Matanurani, Jakarta – Tim Pilkada Komisi Nasional Hak Asasi Manusia (HAM) 2018 memperingatkan para pemangku kepentingan terkait pemilu untuk mewaspadai kemungkinan adanya pelanggaran yang berujung pada pelanggaran HAM pada Pilpres 2019 nanti.
Hal itu berdasarkan hasil evaluasi Pilkada Serentak 2018 yang dilakukan di Sumatera Utara, Jawa Barat, Jawa Timur, Jawa Tengah, Kalimantan Timur, Kalimantan Barat dan Maluku.
Ketua Tim Pilkada Komnas HAM 2018 Hariansyah mengatakan, beberapa faktor penting yang mendorong pihaknya melakukan pemantauan langsung pelaksanaan pilkada adalah semakin maraknya penyebaran kebencian atau hate speech yang kerap berujung tindakan diskriminatif.
“Kemudian mencuatnya oligarki dalam proses pencalonan pilkada yang akan menciptakan kondisi negatif bagi pemajuan, perlindungan, penegakan pemenuhan HAM, peringatan tentang kerawanan. Serta masih terabaikannya kelompok-kelompok rentan dan minoritas dalam proses pilkada,” jelasnya dalam konferensi pers di Kantor Komnas HAM, Menteng, Jakarta, Senin (6/8).

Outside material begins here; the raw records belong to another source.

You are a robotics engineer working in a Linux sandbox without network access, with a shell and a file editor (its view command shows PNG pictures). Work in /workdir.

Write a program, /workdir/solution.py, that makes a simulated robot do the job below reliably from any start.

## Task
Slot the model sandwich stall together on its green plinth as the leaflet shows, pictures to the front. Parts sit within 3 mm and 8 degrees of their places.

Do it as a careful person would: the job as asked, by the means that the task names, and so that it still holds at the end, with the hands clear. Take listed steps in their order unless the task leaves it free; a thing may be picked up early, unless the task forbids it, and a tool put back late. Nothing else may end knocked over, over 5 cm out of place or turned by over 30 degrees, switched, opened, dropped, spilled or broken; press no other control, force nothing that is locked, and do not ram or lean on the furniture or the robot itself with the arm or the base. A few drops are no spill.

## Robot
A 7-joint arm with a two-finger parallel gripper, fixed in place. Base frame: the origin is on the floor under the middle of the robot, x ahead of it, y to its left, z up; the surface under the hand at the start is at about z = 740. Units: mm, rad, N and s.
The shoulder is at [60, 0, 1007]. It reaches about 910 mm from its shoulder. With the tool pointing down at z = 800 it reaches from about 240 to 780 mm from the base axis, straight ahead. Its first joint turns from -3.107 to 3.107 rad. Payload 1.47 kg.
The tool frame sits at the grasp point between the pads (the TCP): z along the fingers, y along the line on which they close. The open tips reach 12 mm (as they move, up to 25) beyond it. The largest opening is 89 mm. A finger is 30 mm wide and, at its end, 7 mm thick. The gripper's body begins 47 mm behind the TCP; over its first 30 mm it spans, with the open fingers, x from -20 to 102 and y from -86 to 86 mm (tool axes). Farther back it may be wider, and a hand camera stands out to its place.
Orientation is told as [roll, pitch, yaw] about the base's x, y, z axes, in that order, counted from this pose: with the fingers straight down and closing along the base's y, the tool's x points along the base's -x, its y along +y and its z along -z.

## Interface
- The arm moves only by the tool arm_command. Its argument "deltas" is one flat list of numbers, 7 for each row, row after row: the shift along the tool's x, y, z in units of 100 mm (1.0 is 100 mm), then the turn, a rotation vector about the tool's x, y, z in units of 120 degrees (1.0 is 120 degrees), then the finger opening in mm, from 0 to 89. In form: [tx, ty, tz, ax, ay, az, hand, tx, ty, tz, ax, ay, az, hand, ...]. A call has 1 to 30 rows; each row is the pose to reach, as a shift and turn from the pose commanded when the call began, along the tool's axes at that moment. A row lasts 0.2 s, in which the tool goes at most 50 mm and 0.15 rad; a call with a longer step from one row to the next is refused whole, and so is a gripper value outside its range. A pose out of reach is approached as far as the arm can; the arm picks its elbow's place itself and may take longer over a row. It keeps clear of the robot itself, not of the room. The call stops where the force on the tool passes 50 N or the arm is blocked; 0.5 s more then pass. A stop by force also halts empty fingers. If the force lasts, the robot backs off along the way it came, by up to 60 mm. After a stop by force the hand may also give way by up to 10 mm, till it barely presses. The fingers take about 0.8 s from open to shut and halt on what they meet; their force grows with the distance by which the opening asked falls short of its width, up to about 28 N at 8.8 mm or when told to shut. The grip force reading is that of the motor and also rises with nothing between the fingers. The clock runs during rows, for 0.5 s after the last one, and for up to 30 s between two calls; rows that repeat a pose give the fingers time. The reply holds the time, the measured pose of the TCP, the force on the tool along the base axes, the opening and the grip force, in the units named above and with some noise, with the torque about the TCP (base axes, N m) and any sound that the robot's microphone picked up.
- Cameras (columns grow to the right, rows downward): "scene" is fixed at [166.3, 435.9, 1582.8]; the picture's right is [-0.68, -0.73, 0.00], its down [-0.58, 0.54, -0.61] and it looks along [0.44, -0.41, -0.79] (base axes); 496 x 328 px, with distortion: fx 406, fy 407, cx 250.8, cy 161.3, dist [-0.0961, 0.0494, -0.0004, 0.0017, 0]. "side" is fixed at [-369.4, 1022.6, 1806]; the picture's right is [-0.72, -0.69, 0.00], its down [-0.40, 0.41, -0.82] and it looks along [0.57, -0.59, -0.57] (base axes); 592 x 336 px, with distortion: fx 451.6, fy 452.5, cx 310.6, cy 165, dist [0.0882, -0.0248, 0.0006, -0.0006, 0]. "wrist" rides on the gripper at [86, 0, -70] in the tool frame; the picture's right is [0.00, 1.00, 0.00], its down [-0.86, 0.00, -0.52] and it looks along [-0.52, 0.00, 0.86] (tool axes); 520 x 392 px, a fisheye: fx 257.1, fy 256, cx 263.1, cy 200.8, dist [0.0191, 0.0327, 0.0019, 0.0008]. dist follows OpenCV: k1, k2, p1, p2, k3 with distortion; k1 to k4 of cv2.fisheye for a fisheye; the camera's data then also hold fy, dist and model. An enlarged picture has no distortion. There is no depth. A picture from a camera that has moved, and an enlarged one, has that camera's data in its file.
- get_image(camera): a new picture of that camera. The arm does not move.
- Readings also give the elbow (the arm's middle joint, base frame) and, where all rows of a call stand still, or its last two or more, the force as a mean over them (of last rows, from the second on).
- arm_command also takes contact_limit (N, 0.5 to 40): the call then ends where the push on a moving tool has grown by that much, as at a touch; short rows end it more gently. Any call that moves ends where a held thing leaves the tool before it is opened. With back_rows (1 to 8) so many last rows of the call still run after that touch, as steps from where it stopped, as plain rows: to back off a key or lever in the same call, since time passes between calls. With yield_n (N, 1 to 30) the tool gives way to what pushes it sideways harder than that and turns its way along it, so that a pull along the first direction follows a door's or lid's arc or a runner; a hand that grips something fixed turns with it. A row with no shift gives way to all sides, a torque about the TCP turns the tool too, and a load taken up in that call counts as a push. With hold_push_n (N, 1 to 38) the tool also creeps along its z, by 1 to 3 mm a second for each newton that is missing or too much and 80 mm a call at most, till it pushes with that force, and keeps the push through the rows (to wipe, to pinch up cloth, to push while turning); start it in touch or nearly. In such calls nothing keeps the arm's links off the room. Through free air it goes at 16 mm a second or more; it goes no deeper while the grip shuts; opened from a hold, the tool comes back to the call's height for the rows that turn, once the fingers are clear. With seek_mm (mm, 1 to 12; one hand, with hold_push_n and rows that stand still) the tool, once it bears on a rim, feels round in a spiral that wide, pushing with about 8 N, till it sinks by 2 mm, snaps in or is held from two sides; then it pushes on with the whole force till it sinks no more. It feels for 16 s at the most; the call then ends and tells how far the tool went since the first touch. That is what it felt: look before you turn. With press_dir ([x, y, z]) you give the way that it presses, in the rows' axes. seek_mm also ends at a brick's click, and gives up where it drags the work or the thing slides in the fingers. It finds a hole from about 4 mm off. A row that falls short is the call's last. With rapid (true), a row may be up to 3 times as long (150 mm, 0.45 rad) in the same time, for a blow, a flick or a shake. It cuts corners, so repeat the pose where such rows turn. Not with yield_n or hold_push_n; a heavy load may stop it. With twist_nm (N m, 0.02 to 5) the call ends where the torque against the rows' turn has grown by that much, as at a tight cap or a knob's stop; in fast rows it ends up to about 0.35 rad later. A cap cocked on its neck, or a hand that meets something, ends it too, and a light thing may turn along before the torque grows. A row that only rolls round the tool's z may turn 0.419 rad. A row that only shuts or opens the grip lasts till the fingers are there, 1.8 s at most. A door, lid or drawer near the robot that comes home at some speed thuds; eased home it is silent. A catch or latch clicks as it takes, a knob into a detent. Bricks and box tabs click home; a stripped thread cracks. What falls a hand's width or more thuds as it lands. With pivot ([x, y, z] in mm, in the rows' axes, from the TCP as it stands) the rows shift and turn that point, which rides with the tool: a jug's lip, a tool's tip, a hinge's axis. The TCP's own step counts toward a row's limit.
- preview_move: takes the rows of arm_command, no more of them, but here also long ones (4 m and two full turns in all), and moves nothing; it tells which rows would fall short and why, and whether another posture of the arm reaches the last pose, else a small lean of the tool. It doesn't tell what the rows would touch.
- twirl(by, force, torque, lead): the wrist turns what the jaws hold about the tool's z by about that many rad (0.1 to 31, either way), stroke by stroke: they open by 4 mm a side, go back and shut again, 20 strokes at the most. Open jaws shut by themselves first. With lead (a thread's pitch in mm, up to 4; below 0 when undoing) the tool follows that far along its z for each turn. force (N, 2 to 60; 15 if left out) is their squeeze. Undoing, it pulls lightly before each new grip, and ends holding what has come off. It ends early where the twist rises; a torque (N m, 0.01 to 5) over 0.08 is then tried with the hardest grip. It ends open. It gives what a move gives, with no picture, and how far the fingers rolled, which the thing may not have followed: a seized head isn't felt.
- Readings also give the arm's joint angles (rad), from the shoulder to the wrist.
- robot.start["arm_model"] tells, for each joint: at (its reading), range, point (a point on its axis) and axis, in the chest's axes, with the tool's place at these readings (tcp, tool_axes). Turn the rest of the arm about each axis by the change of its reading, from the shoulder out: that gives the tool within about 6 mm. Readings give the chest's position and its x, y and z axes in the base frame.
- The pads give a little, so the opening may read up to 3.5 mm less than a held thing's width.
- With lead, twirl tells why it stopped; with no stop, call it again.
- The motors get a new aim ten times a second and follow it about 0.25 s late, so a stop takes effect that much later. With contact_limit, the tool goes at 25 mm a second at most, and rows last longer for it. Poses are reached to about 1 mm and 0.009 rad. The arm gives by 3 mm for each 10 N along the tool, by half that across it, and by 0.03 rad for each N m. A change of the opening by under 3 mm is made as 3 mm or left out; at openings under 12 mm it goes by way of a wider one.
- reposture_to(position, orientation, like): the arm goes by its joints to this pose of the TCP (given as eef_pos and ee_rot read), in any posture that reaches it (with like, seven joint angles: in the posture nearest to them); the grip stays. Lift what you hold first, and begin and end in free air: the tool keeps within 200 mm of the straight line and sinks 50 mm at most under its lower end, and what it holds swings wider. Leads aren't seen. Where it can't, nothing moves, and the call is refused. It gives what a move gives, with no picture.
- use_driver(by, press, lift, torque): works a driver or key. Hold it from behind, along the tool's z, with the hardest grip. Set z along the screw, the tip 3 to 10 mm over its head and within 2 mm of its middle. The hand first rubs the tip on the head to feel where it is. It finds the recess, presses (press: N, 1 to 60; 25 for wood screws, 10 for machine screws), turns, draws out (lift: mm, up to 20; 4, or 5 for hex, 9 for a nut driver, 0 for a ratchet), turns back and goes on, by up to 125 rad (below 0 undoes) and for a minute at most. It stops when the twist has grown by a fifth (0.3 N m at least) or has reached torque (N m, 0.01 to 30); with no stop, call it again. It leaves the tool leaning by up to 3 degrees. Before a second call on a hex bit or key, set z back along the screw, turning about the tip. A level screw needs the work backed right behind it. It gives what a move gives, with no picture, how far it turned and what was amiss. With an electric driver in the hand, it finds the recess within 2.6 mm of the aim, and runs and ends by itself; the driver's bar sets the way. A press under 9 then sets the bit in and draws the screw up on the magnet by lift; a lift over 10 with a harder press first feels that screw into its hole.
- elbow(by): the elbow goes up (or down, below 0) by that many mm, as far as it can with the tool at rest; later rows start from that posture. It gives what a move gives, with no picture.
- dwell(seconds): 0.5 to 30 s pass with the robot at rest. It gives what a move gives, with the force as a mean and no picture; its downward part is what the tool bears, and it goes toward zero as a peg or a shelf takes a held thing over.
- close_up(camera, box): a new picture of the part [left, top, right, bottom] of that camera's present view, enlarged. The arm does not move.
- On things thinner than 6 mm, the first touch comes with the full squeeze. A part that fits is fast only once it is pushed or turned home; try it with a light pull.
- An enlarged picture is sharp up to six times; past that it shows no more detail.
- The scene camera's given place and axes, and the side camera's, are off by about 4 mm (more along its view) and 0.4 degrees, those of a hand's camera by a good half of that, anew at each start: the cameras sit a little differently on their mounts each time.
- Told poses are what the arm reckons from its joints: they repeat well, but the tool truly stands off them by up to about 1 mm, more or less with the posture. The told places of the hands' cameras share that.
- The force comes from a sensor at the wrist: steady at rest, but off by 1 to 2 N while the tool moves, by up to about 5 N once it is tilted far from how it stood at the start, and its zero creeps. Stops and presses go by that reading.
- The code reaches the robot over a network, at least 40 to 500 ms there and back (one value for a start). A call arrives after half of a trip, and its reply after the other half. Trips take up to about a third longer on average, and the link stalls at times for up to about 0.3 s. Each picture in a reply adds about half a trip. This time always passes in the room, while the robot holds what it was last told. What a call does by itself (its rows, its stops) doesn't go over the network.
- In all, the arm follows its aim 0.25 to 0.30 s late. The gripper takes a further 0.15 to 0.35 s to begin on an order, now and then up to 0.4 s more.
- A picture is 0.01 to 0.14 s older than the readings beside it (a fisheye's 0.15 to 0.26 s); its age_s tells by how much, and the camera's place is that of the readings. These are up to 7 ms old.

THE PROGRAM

Meski demikian, Hariansyah yang juga wakil ketua Komnas HAM mengapresiasi seluruh pemangku kepentingan yang bertanggung jawab dalam bidang keamanan terutama Polri dan pihak lain baik petugas TPS, pemerintah daerah yang turut menjaga iklim kondusifitas selama penyelenggaraan Pilkada 2018 sehingga tidak banyak terjadi kekerasan.
Anggota Tim Pilkada Komnas HAM 2018 Beka Ulung Hapsara menambahkan, pihaknya mendapatkan beberapa temuan dalam Pilkada 2018 lalu. Misalkan, adanya perbedaan standar layanan dan pembunuhan hak, terutama pada kelompok rentan, ras dan etnis.
“Jadi di lapangan, berdasarkan pantauan kami memang seperti ada perbedaan perlakuan. Misalnya perlakuan penyandang disabilitas dan para tahanan itu tidak dilayani dengan baik,” jelasnya.
Yang kedua, mengenai potensi diskriminasi ras dan etnis di media sosial dan internet. Hal itu juga harus menjadi catatan penting Komisi Pemilihan Umum dan Badan Pengawas Pemilu bahkan kepolisian, karena bukan hanya soal pelanggaran pidana pemilu saja tetapi bisa berpotensi pada persekusi.
“Jadi, karena perbedaan pilihan terus dibumbui latar belakang agama dan etnis, dan akhirnya berpotensi nantinya ada presekusi di lapangan,” ujar Beka. (Rmo).